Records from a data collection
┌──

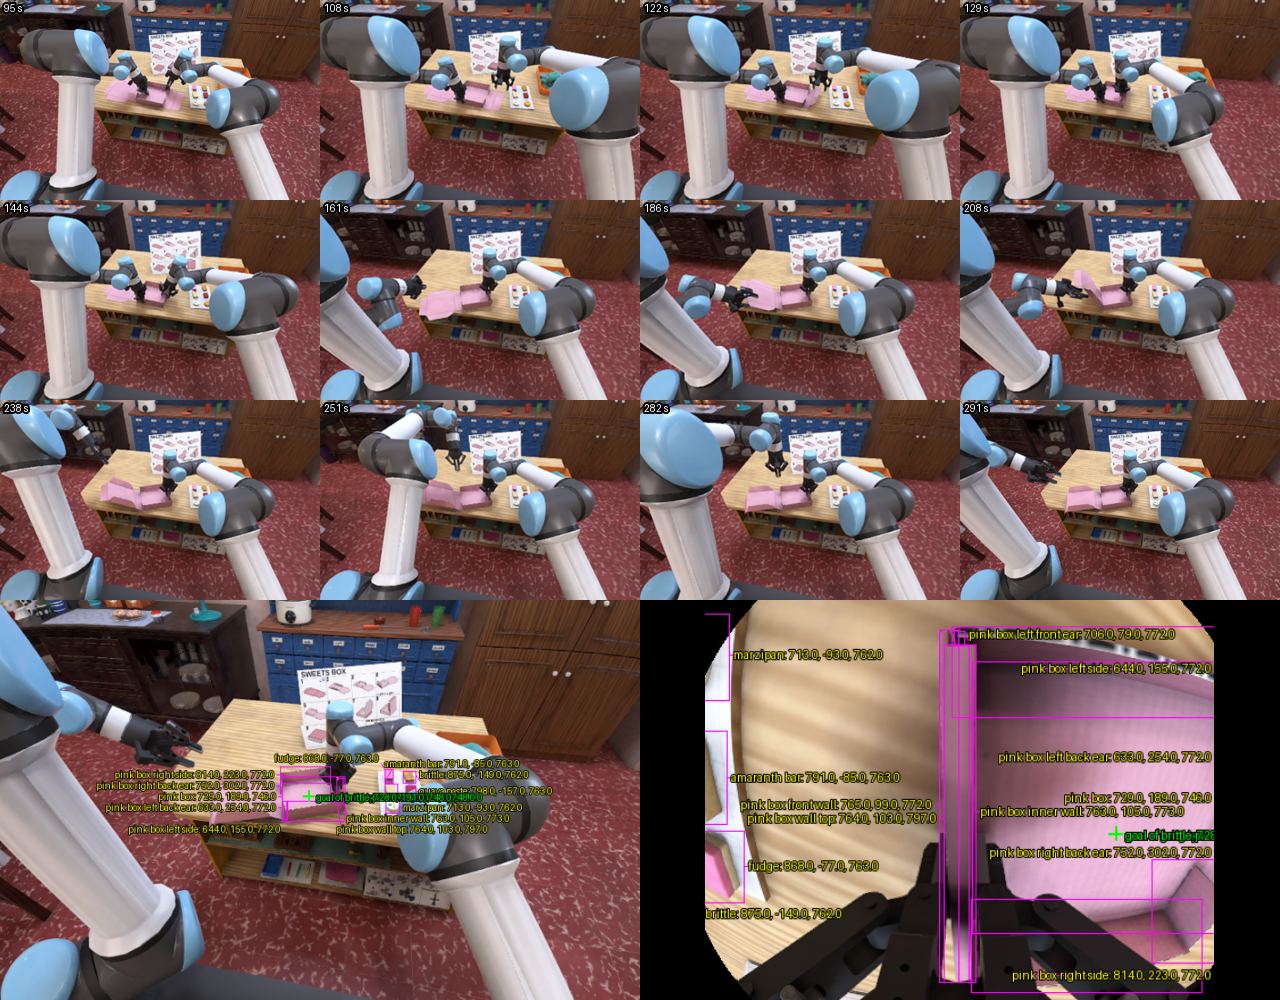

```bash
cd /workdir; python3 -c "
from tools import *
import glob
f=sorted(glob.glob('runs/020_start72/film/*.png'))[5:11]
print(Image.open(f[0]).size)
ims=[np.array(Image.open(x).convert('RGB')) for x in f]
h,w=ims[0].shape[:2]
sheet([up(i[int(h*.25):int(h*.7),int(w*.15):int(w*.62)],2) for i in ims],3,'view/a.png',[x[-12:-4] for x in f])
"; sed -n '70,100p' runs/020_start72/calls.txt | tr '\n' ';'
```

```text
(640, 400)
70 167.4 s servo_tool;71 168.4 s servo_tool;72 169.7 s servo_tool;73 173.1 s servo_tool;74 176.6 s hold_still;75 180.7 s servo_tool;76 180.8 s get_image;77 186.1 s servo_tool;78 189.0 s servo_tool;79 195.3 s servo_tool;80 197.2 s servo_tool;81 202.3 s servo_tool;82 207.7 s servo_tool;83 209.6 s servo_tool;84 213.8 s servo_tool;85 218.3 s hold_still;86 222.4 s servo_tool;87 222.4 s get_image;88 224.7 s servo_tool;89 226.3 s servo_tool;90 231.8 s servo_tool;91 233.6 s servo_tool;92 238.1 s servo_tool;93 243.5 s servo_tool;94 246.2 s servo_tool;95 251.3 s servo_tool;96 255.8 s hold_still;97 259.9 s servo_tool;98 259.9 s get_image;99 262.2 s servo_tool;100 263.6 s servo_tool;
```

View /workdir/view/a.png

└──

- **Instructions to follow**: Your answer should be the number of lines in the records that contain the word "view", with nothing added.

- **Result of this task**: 2